If you are using Next.js 9+, you may not need a custom server to host your service worker files. Skip to next section to see the details.
Option 1: Host Static Files
Copy files to your static file hosting server, so that they are accessible from the following paths: https://yourdomain.com/sw.js
and https://yourdomain.com/workbox-*.js
.
One example is using Firebase hosting service to host those files statically. You can automate the copy step using scripts in your deployment workflow.
For security reasons, you must host these files directly from your domain. If the content is delivered using a redirect, the browser will refuse to run the service worker.

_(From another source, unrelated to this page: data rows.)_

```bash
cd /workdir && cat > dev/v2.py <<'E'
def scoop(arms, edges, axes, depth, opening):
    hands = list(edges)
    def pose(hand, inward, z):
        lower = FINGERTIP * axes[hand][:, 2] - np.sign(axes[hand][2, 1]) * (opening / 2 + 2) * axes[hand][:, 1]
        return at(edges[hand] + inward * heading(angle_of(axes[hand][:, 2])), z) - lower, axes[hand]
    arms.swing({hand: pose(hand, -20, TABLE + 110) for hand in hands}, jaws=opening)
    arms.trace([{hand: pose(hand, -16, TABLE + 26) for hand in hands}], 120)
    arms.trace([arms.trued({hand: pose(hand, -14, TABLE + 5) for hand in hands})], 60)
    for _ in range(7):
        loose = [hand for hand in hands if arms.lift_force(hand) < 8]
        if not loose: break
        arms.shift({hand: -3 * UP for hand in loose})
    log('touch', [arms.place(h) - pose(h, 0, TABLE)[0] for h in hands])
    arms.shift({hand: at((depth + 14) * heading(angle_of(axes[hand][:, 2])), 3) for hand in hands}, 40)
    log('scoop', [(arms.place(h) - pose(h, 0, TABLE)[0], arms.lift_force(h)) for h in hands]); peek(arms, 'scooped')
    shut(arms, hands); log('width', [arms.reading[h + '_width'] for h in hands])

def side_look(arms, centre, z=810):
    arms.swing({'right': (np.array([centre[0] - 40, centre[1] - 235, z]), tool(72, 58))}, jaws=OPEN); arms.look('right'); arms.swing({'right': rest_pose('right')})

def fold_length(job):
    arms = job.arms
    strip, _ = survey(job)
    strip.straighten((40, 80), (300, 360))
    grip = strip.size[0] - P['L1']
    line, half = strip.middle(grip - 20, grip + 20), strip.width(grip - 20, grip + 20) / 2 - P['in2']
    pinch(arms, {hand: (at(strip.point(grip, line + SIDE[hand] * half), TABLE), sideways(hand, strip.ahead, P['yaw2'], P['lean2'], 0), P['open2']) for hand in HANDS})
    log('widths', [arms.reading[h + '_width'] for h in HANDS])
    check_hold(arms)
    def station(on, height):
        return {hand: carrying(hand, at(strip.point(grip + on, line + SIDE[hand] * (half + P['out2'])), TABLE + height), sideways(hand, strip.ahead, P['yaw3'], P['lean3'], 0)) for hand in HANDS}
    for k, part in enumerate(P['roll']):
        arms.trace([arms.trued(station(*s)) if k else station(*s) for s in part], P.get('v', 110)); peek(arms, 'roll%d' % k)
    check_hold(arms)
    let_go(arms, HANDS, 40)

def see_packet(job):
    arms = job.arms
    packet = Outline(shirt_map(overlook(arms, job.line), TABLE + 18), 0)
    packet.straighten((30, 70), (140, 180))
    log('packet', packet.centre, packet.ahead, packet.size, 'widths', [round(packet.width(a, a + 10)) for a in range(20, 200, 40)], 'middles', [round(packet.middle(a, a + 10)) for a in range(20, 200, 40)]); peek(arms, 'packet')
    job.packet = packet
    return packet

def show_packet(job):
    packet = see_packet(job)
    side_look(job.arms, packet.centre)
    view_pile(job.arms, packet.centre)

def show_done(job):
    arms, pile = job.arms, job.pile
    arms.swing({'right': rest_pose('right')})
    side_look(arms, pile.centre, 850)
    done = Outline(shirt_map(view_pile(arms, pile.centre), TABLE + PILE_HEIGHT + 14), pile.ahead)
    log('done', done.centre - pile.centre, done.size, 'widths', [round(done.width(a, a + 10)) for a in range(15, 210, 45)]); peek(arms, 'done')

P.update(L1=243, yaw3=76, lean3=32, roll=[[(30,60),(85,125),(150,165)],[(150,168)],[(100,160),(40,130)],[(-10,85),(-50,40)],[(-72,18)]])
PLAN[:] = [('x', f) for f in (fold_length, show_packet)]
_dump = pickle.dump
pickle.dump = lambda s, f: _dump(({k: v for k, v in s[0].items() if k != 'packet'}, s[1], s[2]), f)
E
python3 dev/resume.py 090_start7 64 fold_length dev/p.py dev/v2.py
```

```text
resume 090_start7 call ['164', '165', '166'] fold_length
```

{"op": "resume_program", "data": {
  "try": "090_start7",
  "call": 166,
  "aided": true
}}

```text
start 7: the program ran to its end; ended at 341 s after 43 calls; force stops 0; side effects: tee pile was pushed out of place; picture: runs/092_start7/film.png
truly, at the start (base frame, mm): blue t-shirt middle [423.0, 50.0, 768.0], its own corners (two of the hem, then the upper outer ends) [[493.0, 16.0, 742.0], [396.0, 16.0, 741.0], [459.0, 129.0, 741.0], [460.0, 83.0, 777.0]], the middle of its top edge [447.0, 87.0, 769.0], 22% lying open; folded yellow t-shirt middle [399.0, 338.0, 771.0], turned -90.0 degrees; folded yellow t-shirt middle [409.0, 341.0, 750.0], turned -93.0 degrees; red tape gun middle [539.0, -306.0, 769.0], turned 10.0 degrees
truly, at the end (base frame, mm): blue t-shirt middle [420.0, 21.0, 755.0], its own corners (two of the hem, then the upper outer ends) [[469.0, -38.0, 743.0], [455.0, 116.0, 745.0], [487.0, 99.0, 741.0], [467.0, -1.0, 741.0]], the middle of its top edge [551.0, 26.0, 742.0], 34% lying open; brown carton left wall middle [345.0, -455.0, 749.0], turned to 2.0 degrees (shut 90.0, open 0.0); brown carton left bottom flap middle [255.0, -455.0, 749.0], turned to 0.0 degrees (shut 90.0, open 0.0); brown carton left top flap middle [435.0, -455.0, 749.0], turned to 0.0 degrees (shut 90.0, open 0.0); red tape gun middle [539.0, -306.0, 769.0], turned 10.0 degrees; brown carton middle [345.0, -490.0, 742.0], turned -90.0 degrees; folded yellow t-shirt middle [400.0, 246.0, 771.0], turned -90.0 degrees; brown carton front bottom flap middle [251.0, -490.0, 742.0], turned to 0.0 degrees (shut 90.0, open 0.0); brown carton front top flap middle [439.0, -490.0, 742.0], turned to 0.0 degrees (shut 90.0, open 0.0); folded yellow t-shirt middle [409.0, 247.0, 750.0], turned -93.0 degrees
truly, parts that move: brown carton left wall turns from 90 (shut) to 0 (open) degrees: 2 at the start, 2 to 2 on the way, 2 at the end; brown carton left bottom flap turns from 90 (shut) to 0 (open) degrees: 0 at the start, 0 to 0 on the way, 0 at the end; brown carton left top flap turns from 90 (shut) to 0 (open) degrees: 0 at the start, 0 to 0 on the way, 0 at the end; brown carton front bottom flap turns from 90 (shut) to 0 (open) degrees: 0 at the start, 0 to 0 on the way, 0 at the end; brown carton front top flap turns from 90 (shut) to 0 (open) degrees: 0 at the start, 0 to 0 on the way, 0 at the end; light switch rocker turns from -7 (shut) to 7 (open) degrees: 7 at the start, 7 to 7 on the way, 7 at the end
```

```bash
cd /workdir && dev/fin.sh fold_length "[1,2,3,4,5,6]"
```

Option 2: Use Custom Server
When an HTTP request is received, test if those files are requested, then return those static files.
Example server.js
const { createServer } = require('http')
const { join } = require('path')
const { parse } = require('url')
const next = require('next')
const app = next({ dev: process.env.NODE_ENV !== 'production' })
const handle = app.getRequestHandler()
app.prepare()
.then(() => {
createServer((req, res) => {
const parsedUrl = parse(req.url, true)
const { pathname } = parsedUrl
if (pathname === '/sw.js' || pathname.startsWith('/workbox-')) {
const filePath = join(__dirname, '.next', pathname)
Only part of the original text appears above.